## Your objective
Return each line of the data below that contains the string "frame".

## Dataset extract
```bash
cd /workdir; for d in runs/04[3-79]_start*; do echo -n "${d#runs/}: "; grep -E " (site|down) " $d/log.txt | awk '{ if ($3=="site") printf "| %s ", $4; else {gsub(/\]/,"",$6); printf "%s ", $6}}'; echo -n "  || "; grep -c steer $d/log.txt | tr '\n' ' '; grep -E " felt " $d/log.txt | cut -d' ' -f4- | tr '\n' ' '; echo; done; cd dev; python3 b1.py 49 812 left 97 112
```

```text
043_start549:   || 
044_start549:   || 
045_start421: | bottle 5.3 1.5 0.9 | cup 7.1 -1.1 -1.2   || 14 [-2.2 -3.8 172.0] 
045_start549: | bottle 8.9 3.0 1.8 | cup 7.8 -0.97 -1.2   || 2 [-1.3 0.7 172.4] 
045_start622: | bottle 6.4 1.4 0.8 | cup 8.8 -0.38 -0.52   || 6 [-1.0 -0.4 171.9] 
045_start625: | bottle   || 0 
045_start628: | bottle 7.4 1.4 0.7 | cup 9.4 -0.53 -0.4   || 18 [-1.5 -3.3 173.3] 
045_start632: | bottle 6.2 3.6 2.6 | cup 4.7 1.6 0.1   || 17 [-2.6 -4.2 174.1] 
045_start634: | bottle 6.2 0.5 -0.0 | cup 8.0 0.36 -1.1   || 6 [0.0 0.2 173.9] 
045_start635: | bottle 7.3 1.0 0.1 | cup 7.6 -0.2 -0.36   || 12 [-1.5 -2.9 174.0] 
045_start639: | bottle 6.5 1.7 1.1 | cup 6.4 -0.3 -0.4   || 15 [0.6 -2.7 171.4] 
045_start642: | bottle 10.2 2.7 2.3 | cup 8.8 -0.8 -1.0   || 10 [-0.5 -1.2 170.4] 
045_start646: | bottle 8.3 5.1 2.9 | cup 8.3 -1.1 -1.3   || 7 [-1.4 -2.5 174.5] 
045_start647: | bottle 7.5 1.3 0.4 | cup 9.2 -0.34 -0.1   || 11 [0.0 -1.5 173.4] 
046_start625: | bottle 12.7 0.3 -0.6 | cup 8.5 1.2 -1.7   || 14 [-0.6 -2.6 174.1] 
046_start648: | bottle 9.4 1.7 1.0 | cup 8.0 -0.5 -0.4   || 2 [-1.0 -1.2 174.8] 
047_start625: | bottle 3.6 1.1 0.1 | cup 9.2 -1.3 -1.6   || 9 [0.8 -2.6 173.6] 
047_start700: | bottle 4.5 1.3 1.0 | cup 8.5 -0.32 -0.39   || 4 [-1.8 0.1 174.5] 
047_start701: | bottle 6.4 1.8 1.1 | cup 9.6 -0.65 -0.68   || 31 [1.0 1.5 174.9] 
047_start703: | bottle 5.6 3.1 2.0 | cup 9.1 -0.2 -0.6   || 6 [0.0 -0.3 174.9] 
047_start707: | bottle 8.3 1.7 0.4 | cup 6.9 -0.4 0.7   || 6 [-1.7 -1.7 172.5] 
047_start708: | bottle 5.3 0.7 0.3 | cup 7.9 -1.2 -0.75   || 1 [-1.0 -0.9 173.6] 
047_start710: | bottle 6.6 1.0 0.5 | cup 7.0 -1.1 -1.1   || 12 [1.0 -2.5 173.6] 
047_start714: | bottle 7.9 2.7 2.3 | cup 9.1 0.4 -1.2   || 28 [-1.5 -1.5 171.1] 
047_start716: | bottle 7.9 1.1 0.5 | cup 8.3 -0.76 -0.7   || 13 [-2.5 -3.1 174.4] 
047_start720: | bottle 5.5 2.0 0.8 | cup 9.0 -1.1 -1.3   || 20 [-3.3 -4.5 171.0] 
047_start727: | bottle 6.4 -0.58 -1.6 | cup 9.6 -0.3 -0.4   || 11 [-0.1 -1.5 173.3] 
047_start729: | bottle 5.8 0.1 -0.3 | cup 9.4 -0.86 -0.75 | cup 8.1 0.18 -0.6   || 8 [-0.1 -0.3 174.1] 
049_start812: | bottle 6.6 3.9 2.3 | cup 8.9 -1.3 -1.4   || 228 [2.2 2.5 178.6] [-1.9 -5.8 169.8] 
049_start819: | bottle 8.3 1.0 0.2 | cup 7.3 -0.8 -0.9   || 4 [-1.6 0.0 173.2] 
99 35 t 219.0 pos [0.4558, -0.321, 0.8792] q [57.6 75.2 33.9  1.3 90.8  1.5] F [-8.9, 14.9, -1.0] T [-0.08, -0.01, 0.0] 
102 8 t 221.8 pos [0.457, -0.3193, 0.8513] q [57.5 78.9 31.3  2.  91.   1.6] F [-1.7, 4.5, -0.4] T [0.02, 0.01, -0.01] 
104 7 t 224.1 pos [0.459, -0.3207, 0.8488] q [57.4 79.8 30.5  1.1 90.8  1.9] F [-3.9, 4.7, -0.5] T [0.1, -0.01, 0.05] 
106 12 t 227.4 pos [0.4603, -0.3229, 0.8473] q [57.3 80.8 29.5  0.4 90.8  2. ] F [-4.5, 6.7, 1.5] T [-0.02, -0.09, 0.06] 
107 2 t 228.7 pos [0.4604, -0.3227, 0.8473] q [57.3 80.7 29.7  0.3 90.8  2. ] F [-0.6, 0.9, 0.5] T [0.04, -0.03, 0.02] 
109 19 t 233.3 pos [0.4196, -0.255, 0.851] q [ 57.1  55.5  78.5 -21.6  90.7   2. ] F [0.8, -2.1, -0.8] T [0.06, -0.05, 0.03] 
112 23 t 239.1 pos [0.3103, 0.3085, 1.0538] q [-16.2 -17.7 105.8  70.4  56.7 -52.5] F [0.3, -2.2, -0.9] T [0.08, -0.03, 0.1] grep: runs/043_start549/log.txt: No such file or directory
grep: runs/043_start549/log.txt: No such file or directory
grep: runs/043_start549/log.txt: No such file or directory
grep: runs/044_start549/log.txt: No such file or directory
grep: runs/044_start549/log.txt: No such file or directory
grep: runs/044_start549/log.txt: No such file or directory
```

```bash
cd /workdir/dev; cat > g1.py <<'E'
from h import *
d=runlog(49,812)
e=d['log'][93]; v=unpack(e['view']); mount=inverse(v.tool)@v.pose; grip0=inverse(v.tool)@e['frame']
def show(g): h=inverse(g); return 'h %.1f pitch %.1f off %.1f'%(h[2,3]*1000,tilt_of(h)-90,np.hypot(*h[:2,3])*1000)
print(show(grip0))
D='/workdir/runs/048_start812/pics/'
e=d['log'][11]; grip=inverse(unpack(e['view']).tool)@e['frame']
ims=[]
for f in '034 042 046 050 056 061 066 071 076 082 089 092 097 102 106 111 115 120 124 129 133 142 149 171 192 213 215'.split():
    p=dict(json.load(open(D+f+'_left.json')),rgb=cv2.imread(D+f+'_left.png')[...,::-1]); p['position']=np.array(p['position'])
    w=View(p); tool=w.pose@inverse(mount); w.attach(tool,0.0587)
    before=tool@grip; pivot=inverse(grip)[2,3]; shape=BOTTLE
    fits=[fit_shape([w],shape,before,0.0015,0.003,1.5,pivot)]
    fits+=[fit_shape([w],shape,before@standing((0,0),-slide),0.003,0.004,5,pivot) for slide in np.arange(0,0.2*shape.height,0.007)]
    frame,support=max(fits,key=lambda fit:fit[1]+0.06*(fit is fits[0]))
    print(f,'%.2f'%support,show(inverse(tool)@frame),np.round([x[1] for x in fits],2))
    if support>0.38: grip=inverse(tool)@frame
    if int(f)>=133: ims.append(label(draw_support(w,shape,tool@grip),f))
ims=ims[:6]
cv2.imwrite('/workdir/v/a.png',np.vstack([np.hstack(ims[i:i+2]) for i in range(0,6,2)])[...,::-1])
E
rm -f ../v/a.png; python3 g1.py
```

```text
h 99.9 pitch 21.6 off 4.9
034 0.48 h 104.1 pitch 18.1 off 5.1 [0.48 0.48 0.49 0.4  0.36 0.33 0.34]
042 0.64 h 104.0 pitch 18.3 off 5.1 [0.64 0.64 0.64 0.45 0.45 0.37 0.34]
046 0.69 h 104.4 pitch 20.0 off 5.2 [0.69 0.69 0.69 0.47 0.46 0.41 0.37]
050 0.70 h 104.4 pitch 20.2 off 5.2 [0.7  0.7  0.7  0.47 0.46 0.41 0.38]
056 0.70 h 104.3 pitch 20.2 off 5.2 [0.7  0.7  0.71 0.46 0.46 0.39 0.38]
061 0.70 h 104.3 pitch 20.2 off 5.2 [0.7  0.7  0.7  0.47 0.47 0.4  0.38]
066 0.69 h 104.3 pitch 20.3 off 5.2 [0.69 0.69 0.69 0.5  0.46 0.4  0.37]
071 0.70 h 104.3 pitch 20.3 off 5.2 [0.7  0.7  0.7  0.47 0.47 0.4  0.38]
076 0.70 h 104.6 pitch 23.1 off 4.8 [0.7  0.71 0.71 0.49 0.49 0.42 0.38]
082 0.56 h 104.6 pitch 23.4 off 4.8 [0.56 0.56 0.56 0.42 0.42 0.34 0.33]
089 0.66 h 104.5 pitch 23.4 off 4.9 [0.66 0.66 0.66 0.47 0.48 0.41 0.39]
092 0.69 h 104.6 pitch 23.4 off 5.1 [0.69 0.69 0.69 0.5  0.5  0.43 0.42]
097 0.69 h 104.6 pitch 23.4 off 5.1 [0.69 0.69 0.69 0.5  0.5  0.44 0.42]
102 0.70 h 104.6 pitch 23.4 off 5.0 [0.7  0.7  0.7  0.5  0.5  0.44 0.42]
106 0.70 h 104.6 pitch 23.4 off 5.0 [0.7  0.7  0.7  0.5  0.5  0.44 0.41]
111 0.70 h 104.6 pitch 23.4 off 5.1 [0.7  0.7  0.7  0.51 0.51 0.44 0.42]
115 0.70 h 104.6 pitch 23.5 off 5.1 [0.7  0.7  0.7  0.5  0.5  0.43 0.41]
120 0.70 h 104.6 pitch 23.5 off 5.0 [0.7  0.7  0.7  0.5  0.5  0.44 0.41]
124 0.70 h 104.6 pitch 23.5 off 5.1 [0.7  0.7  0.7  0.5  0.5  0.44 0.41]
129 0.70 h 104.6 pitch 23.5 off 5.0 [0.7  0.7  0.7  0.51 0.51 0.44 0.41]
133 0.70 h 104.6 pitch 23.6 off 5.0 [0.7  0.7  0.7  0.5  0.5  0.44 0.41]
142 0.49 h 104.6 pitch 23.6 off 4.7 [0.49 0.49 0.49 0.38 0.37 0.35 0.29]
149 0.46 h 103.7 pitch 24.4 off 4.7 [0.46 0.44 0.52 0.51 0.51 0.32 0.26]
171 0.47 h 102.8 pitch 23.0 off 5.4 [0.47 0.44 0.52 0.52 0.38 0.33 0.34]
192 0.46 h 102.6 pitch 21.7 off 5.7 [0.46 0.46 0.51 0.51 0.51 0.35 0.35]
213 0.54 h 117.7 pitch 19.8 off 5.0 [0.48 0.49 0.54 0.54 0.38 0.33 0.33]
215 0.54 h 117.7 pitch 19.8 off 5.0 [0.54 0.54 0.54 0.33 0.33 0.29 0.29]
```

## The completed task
e=d['log'][93]; v=unpack(e['view']); mount=inverse(v.tool)@v.pose; grip0=inverse(v.tool)@e['frame']
e=d['log'][11]; grip=inverse(unpack(e['view']).tool)@e['frame']
    frame,support=max(fits,key=lambda fit:fit[1]+0.06*(fit is fits[0]))
    print(f,'%.2f'%support,show(inverse(tool)@frame),np.round([x[1] for x in fits],2))
    if support>0.38: grip=inverse(tool)@frame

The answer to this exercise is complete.